Some lessons I've learned:
1. My eyes like clean simple sights. Plain lack sights are quicker for me to aim in most conditions. Night sights are too busy and cluttered. My eye has trouble decideing what to aim with.
The dots? The blade edges? The Tritium vial?
2. When I use my pistol for night training with a Sure fire E2D or G2 light, busy complex sights are hard to use when the glare of the light hits them. Shiny smooth Tritium vials can refect light back.
3. If it's so dark I need my nightsights, I'll probally be point shooting anyways.
But i'm in a suburb tonight, it really deosn't get dark.
4. Contrast is what works best for aiming. Pure black sights are easy to contrast to things quickly. A front sight that is super thin helps as well. Letting what little light between the sights and improving contrast.

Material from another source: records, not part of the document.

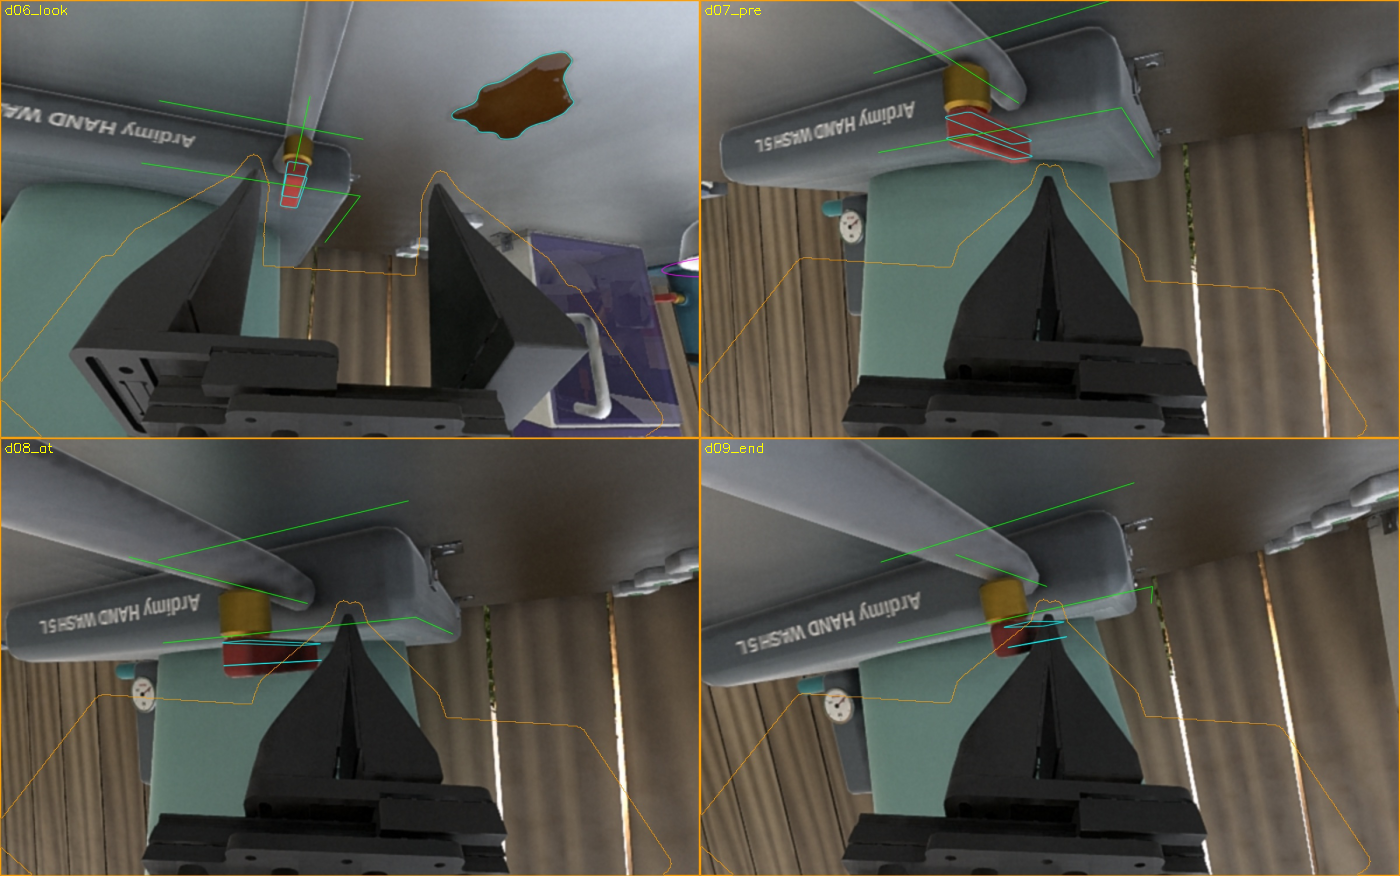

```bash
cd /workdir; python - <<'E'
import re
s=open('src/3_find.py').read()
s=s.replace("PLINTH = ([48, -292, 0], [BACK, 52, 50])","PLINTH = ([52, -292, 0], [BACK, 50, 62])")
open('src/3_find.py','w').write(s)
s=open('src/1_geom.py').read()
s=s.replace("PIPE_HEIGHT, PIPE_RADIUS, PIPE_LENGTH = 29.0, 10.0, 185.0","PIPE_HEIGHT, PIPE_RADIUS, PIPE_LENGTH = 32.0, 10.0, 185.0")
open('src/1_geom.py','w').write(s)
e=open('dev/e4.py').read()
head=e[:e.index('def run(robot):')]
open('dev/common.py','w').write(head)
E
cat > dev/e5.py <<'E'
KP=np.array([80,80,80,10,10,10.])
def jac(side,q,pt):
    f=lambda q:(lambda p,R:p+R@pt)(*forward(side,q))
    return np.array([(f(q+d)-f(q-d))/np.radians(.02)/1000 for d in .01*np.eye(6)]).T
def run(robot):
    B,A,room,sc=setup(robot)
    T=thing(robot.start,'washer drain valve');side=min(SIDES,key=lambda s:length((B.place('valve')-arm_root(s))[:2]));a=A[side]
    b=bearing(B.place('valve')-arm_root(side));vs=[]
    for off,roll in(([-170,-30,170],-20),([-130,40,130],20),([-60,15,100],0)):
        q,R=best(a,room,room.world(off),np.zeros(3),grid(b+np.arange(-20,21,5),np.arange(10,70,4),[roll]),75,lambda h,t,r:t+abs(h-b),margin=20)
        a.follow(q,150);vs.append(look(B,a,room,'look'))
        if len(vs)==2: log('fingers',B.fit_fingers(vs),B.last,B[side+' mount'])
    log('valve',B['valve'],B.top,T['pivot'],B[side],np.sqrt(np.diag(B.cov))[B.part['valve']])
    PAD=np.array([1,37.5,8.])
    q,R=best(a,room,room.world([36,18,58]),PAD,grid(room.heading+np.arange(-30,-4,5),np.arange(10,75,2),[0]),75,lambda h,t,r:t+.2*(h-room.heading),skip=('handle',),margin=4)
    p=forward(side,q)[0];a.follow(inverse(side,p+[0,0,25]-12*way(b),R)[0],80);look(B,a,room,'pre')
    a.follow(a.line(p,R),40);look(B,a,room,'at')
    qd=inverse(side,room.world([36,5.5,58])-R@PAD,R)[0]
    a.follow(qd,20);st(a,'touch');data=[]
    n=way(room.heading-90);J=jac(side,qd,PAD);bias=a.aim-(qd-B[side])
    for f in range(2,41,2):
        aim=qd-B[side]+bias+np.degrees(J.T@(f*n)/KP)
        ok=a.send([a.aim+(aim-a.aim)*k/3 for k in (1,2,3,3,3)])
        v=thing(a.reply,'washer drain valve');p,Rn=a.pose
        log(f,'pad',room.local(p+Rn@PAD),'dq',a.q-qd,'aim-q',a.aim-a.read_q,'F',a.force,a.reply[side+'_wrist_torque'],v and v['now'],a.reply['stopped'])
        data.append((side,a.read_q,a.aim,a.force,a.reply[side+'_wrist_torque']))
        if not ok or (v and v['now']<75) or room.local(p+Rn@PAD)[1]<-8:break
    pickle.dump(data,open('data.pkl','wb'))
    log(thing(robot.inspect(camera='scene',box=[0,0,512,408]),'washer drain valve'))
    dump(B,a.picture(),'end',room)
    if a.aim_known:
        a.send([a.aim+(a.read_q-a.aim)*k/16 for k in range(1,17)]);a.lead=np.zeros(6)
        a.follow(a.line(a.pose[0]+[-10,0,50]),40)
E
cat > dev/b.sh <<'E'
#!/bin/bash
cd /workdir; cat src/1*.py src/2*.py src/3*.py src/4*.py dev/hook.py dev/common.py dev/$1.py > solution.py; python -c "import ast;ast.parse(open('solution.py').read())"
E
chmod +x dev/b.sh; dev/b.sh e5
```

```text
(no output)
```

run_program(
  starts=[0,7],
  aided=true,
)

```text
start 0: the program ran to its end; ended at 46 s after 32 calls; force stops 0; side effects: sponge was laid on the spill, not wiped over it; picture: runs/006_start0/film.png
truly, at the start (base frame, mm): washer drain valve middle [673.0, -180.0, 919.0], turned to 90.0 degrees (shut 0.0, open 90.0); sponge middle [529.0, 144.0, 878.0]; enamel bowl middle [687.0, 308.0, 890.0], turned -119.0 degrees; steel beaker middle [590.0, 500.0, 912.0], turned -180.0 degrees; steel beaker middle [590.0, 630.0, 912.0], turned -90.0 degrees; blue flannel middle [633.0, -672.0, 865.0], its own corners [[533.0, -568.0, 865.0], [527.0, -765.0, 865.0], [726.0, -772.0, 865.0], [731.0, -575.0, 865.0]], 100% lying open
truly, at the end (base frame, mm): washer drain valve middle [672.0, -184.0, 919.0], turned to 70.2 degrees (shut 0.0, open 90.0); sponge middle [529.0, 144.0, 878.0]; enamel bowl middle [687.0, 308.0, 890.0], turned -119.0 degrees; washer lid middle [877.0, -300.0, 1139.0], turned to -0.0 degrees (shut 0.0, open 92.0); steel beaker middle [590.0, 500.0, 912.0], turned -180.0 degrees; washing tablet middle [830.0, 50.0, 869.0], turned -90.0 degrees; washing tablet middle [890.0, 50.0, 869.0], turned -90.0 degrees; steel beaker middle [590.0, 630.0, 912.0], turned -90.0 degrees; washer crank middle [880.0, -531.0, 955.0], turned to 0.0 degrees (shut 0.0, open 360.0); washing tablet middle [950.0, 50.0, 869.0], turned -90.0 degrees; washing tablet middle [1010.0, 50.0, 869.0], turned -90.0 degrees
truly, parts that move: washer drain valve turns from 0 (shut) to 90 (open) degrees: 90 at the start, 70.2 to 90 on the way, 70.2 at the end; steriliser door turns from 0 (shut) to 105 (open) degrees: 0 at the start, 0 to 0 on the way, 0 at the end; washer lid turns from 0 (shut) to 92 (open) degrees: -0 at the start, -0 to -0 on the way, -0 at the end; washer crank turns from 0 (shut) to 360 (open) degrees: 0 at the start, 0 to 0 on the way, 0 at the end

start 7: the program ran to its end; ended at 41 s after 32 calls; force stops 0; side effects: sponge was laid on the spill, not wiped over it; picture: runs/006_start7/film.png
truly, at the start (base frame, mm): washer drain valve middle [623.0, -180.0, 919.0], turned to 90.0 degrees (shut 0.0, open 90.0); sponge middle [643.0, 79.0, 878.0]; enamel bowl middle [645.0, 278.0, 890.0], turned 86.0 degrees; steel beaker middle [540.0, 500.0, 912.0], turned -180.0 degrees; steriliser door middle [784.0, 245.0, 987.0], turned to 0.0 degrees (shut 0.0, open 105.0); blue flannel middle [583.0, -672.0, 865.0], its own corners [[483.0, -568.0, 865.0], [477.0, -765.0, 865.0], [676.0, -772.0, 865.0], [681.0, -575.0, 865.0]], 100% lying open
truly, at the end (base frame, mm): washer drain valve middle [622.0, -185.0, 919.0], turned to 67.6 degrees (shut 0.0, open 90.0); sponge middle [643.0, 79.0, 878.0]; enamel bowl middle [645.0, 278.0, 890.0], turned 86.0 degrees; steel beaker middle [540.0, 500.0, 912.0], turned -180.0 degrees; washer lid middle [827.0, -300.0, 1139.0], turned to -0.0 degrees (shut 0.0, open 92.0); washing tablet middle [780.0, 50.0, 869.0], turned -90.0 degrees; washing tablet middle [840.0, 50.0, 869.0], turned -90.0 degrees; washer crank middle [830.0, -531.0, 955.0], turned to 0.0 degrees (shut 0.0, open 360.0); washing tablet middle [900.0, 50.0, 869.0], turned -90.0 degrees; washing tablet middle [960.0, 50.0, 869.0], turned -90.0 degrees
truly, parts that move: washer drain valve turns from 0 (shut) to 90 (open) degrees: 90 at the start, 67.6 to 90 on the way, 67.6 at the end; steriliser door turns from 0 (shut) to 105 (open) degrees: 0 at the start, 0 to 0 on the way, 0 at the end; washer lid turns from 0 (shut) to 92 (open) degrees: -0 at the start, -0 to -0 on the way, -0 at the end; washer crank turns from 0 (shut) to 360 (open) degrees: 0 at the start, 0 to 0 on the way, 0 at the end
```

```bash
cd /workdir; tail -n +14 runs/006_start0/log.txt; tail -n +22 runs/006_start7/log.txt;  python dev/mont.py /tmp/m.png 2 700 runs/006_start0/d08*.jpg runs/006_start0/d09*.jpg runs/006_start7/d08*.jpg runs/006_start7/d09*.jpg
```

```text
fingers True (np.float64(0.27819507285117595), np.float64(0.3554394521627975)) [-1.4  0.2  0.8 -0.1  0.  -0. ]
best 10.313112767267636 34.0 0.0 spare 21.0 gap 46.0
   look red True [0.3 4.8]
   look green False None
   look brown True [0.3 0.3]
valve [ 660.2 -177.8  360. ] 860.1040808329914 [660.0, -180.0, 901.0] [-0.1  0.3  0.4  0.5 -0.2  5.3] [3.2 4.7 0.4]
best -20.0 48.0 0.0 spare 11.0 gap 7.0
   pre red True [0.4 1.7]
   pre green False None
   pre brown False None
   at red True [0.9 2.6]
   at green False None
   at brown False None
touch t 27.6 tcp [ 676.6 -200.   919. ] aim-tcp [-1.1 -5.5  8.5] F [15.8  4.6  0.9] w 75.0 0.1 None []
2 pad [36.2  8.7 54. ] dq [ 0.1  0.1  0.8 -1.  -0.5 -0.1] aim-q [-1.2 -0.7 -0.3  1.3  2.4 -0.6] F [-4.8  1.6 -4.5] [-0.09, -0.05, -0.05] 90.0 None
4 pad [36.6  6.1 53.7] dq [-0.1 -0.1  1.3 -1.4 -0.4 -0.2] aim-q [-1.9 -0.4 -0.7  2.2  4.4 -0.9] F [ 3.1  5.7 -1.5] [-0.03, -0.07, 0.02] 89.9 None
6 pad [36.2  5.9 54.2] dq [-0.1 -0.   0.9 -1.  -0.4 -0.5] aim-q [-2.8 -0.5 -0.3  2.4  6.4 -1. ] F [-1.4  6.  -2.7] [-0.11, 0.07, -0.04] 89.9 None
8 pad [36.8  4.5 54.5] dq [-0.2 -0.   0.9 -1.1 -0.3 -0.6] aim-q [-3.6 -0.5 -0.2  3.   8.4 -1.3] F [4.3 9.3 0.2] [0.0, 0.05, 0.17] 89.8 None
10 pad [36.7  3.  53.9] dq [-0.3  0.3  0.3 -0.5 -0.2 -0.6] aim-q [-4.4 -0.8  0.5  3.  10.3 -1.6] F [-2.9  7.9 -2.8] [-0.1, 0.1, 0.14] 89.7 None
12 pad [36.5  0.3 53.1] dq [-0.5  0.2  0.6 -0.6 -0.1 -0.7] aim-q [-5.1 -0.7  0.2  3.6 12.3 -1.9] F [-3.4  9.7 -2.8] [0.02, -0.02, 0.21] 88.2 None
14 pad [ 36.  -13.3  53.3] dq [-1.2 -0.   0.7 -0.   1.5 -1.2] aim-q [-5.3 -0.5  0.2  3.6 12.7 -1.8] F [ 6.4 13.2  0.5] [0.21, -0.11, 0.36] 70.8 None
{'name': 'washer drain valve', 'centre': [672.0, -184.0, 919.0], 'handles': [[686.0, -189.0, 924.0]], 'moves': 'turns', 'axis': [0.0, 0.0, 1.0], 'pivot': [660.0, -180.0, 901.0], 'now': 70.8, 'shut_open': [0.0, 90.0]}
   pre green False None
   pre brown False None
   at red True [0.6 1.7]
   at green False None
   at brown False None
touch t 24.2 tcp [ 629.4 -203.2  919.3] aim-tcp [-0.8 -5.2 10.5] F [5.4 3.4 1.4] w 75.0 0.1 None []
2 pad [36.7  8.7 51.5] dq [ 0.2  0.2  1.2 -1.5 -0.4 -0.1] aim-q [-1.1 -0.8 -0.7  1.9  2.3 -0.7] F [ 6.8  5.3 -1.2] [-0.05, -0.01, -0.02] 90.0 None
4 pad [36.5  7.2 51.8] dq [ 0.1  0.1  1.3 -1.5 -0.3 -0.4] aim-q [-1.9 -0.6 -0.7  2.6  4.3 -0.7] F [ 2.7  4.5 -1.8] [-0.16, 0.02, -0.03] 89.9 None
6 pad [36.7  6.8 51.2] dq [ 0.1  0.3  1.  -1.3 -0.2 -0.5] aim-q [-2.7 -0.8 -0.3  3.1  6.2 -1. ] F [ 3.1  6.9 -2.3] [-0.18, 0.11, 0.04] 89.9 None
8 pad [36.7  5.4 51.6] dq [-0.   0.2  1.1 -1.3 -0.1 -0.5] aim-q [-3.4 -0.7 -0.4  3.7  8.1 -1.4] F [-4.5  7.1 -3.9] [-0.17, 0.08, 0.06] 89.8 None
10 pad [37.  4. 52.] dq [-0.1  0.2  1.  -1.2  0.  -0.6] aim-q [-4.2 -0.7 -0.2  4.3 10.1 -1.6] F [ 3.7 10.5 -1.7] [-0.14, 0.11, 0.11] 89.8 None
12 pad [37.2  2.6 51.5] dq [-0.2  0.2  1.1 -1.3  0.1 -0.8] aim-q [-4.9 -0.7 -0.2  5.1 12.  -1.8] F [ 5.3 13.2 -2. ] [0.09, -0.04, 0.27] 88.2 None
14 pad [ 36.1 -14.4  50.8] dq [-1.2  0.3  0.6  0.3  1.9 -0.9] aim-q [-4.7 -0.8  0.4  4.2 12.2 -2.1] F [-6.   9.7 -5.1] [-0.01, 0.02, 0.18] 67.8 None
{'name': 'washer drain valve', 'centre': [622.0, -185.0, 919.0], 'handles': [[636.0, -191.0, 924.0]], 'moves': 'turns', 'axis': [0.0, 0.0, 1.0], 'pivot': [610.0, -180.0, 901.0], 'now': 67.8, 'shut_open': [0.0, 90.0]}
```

A fat front sight turns my sight picture into a black blob. I never use a front sight fatter than .110, .090 is best IME.
5. Point shooting. Forget the sights, my backdrop is clean, and there's a gun pointed at me. Odd's are point shooting is one of the most important skils
6. A fibreoptic front sight works as well as plain black sights, you never notice the FO rod in low light. But outside it glows and can speed up rapid fire shots. So I usually use FO front and plain rear.
7. My DW V with Heinie Ledge works well at night, and is the simplest night sights I've used. In low light the rear sight looks like a plain black sight.
So in low light this setup has a bright glowing front, plain rear. A decent compromise. Only in pure darkness deos the rear glow. (you can't even see it in the pic, just like a proper front sight focus)
It suffers a little during the day time. Timers in competition show it to be a hair slower, at 15+ yards, than black sights in low light most of the time.
8. This next setup rules the day, deos well in low light due to it's simplicity, and the thin front blade. In pure dark I expect to have a flashlight. 80% of the time this setup is my choice for CCW. In most practical senerios, these look just like plain black sights.
My other 1911's have this setup with even thinner .090 front sights. Better for long, long range shots. 25-50yards.
9. Night sights are allways crooked. The vial is allways off center compared to the edge of the sight, or the white ring isn't concentric around the entire sight. You have three things, all poorly crafted fighting for your attention. Plain sights only have one thing for you to focus on.
I had a set of XS bigdot sights that the line vial in the rear didn't lineup with the V notch. So my eyes were allways trying to decide which to aim with. One day at the range I took my time to try each. And using the V-notch had a significant change in POA/POI compared to the vial.
10. Bottom line, I have a few sets of Heinie Ledge night sights. But those are for a specific senerio. (Night, no flashlight being carried, in the sticks) For most uses FO front, plain rear work best for me.